Dafabet
- Available in: Multilingual
- Founded: 2004; 22 years ago
- Headquarters: Makati, Philippines
- Area served: Asia Pacific region / Europe
- Industry: Online gambling
- Services: Online betting and gambling
- Employees: 1000+
- Website: Official website

= Dafabet =

Online gambling company

Dafabet is an online betting and gambling site operated by AsianBGE. The company was founded in November 2004 and is headquartered in Makati, Philippines.

==History==
Dafabet was founded in November 2004 under AsianBGE, a privately owned company licensed by the Cagayan Economic Zone Authority (CEZA) and regulated by First Cagayan Leisure and Resorts (FCLRC). It first operated in Asia and later entered the European market. The company holds a remote British licence through AsianBGE (Isle of Man) Limited, regulated by the Gambling Commission, and is also licensed in Malta.

==Services==
Dafabet offers in-play betting on sports including the FIFA World Cup, Premier League, National Basketball Association, US Open and Ultimate Fighting Championship.

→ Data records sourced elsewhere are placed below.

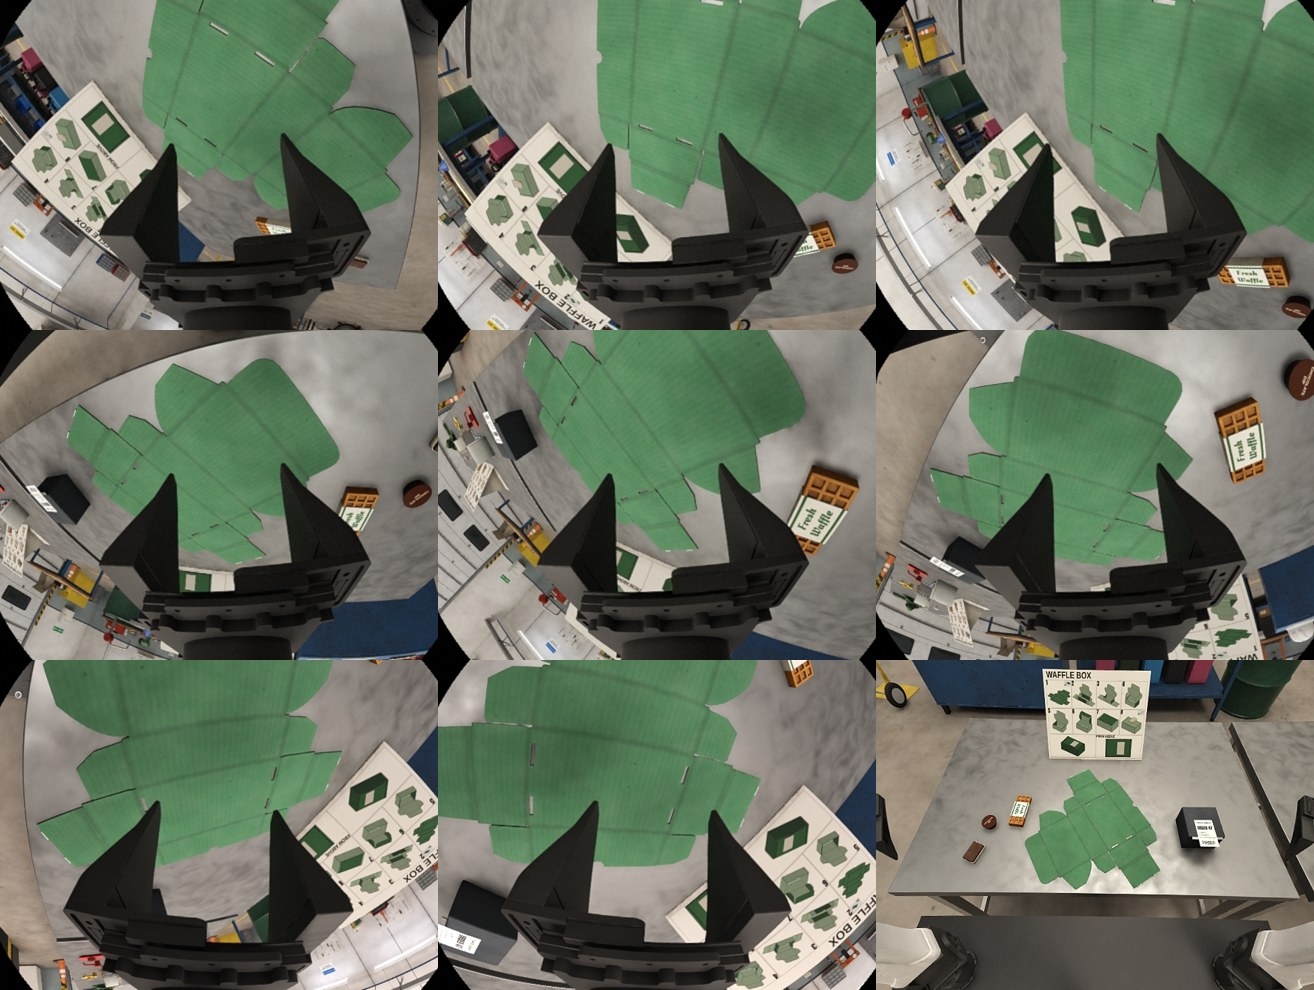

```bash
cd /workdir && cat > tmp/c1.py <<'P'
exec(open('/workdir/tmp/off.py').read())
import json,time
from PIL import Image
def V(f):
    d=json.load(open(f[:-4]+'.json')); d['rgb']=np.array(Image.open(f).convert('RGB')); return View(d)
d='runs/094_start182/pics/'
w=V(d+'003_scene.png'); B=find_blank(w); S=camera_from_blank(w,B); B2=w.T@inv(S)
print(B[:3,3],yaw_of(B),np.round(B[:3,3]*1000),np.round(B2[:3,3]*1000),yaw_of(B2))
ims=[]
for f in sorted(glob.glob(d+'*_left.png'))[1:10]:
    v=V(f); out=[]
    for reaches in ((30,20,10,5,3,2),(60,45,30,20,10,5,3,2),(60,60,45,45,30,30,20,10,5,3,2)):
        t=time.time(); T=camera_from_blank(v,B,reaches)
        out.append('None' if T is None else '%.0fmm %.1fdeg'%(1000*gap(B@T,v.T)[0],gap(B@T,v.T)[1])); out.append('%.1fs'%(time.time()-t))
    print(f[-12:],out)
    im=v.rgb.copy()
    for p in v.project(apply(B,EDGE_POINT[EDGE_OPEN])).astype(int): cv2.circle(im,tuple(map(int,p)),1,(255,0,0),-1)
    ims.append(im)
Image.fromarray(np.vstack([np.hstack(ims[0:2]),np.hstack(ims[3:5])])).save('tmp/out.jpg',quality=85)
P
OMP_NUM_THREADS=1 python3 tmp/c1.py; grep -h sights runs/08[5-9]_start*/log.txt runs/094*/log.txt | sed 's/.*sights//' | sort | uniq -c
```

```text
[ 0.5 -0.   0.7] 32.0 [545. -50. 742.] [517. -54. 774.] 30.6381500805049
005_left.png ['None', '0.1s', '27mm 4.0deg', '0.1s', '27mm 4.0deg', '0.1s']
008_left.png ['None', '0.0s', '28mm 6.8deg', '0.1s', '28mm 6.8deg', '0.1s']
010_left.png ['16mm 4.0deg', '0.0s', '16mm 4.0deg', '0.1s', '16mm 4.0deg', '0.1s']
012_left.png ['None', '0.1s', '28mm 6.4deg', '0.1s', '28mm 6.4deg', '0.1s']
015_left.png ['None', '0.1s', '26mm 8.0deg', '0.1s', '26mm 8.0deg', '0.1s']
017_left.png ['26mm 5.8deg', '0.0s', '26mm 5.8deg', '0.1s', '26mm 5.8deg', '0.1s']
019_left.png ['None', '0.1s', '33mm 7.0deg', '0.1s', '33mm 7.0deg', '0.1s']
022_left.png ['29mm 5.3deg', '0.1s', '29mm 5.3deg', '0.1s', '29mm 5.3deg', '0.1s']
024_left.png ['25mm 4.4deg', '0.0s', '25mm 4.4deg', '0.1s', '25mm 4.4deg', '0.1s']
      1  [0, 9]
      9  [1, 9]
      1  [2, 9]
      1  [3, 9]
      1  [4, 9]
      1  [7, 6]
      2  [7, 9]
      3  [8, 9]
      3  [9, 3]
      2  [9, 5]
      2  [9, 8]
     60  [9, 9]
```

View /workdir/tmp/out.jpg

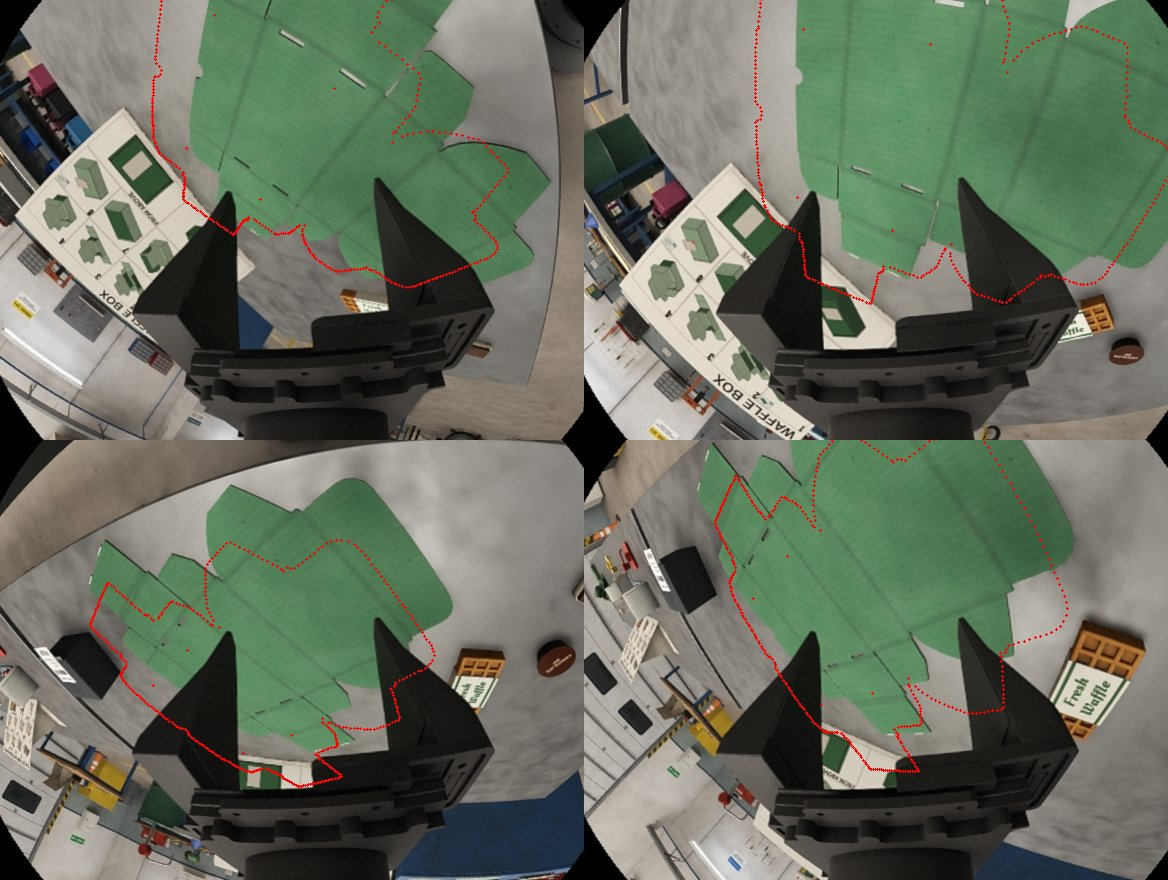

Its casino, poker and slots games run on software supplied by Playtech.

==Reception==
eGaming Review ranked Dafabet among its annual top 50 e-gaming operators, placing it 21st in 2013, 19th in 2014 and 23rd in 2015.

==Sponsorships==
Dafabet's brand ambassadors have included footballers Alan Shearer and Steve McManaman, and snooker player Jimmy White.

Among British football clubs, Dafabet has sponsored Everton and West Bromwich Albion (2012–2013), Aston Villa F.C. (2013–2015), Celtic (from 2016), Burnley (2016–2017), Blackburn Rovers (2016–2018), Sunderland (until 2017–2018), Fulham (2018–2020), Norwich City (from 2019–2020) and AFC Bournemouth (from 2022–2023). On several of these deals the brand appeared on the front of the shirt.

In snooker, Dafabet sponsored the Players Tour Championship 2012/2013 – Finals, the 2014 World Snooker Championship and the Masters from 2014 to 2020. In 2015 it became the lead sponsor of the eSports team Fnatic.

In cricket, Dafabet sponsored the English counties Durham and Sussex in 2020, and in 2024 became official Team Associate Sponsor of Cricket South Africa's national teams under a three-year deal. It also sponsored La Liga club Cádiz CF in 2020. Dafabet is a sponsor of the Zimbabwe cricket team.

In July 2024, Dafabet became Brazilian club Guarani's main shirt sponsor, its first South American deal, but withdrew from Brazil three months later after failing to gain authorisation under the country's regulated betting regime.

==Regulation and criticism==
Dafabet's sponsorships have drawn scrutiny in markets where the operator is not locally licensed. Before Cricket South Africa's 2024 partnership was announced, a News24 investigation questioned why an unlicensed operator was sponsoring the national teams. The governing body subsequently defended the arrangement by stating that South African residents cannot legally access the Dafabet platform, which is not licensed in the country. A similar pattern occurred in Australia, where Dafabet sponsored Northern Territory Cricket's 2023 Top End T20 Series despite being unlicensed there; regulator ACMA was later criticised for coordinating its public response with NT Cricket instead of pursuing enforcement. Elsewhere, an investigation found that "Dafanews", linked to Dafabet, sponsored Indian Super League clubs Punjab FC and Mumbai City FC while presenting itself as a news service to circumvent local betting-advertising restrictions. In June 2026, Indian police arrested 11 people in Telangana over a multi-state network allegedly promoting Dafabet's platform, uncovering 46 mule bank accounts, shell companies and technical-support operations linked to complaints in several states.

More broadly, betting brands such as Dafabet have featured in academic and policy debate over gambling marketing in sport. Studies of English football have documented how a single logo on a shirt front is repeatedly reproduced through televised coverage and through merchandise marketed to children, contributing to high levels of incidental exposure. The prevalence of such sponsorship has been examined as an ethical question for British football. In 2023, Premier League clubs voluntarily agreed to remove gambling sponsors from the front of matchday shirts from the 2025–26 season onward, a change taking effect for the 2026–27 season.